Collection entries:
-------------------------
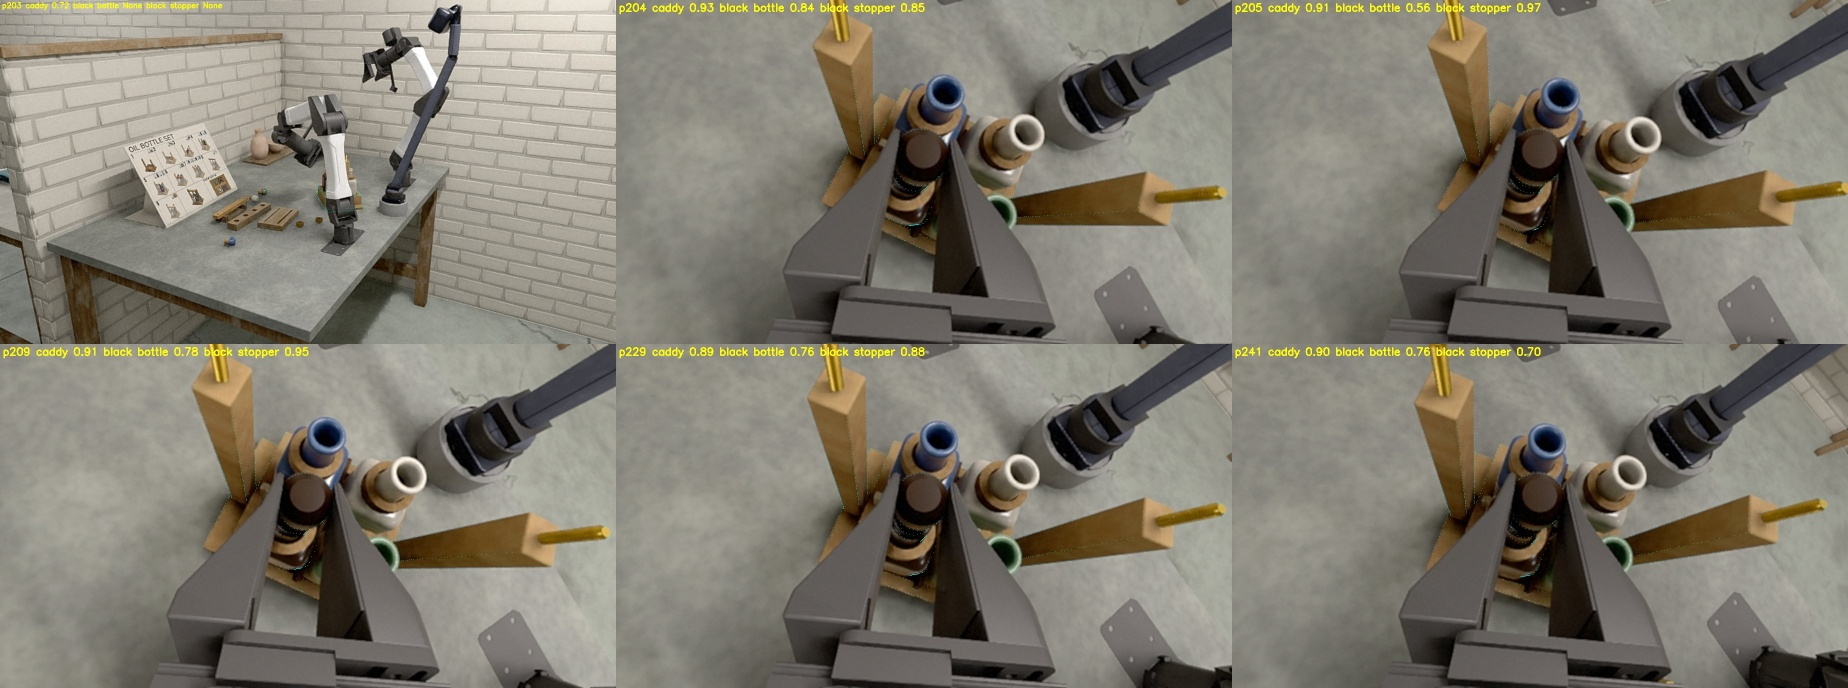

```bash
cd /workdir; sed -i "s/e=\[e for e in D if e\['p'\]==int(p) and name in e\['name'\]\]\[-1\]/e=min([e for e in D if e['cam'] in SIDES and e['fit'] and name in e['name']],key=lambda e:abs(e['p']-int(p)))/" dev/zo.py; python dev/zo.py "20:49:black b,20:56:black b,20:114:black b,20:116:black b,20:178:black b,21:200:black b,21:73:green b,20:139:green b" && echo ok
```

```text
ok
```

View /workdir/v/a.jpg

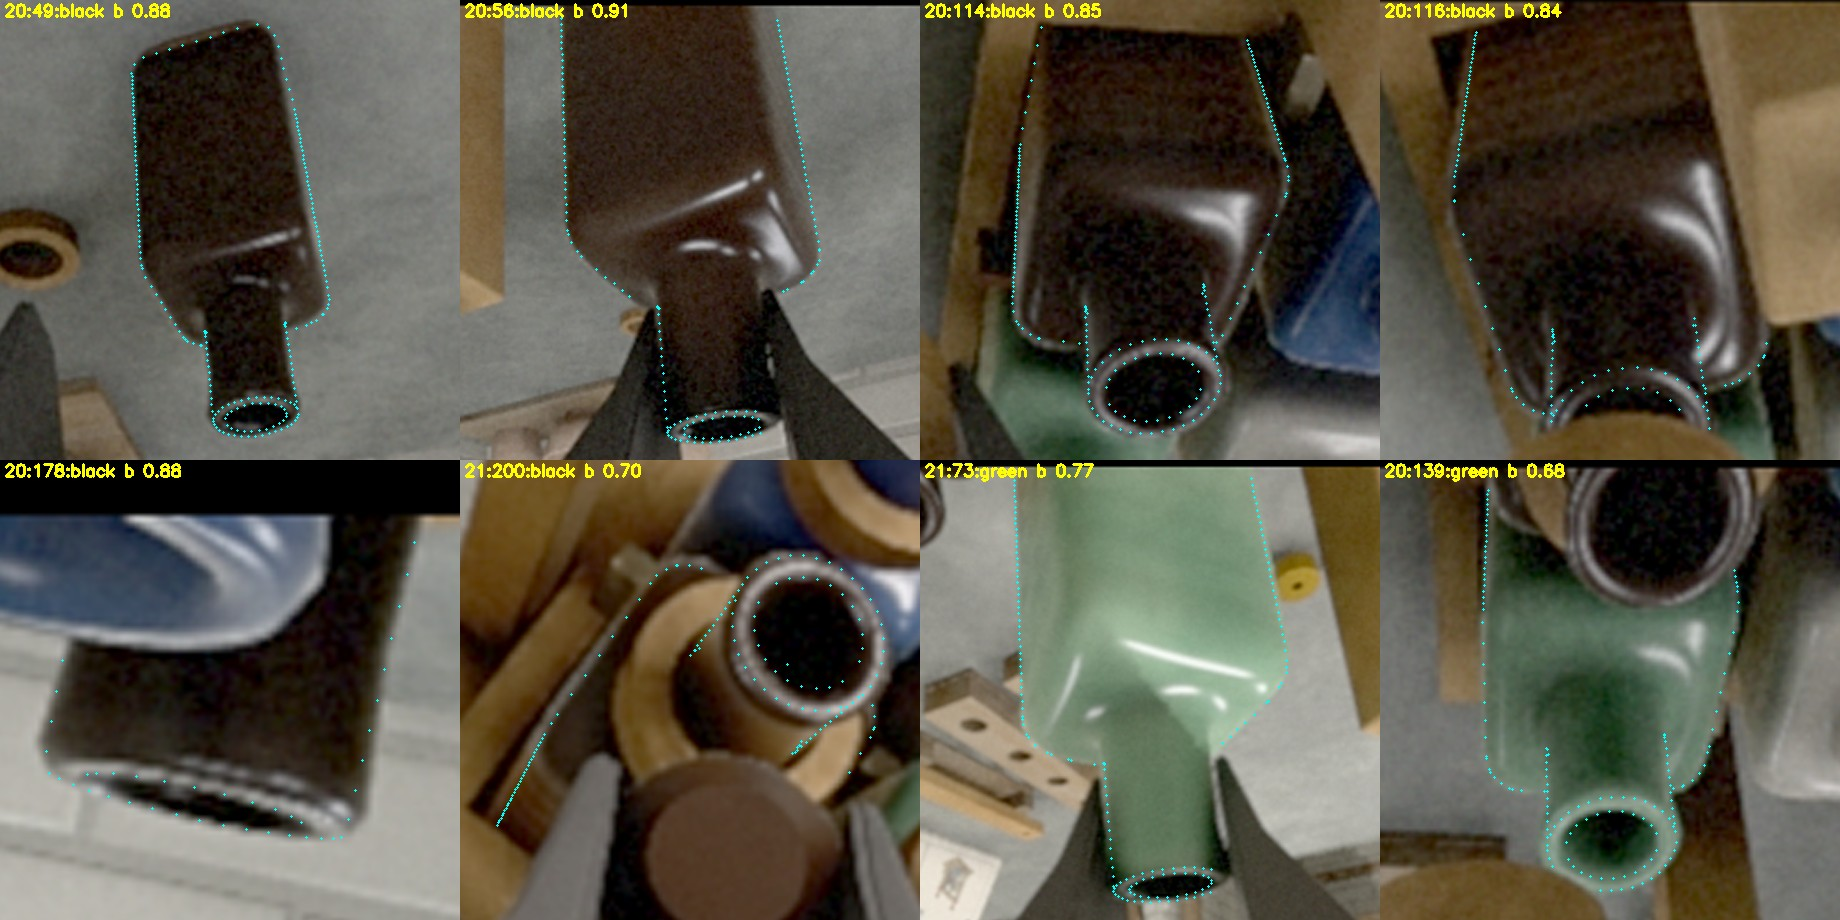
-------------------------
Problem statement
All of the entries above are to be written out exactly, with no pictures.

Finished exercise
```bash
cd /workdir; sed -i "s/e=\[e for e in D if e\['p'\]==int(p) and name in e\['name'\]\]\[-1\]/e=min([e for e in D if e['cam'] in SIDES and e['fit'] and name in e['name']],key=lambda e:abs(e['p']-int(p)))/" dev/zo.py; python dev/zo.py "20:49:black b,20:56:black b,20:114:black b,20:116:black b,20:178:black b,21:200:black b,21:73:green b,20:139:green b" && echo ok
```

```text
ok
```

View /workdir/v/a.jpg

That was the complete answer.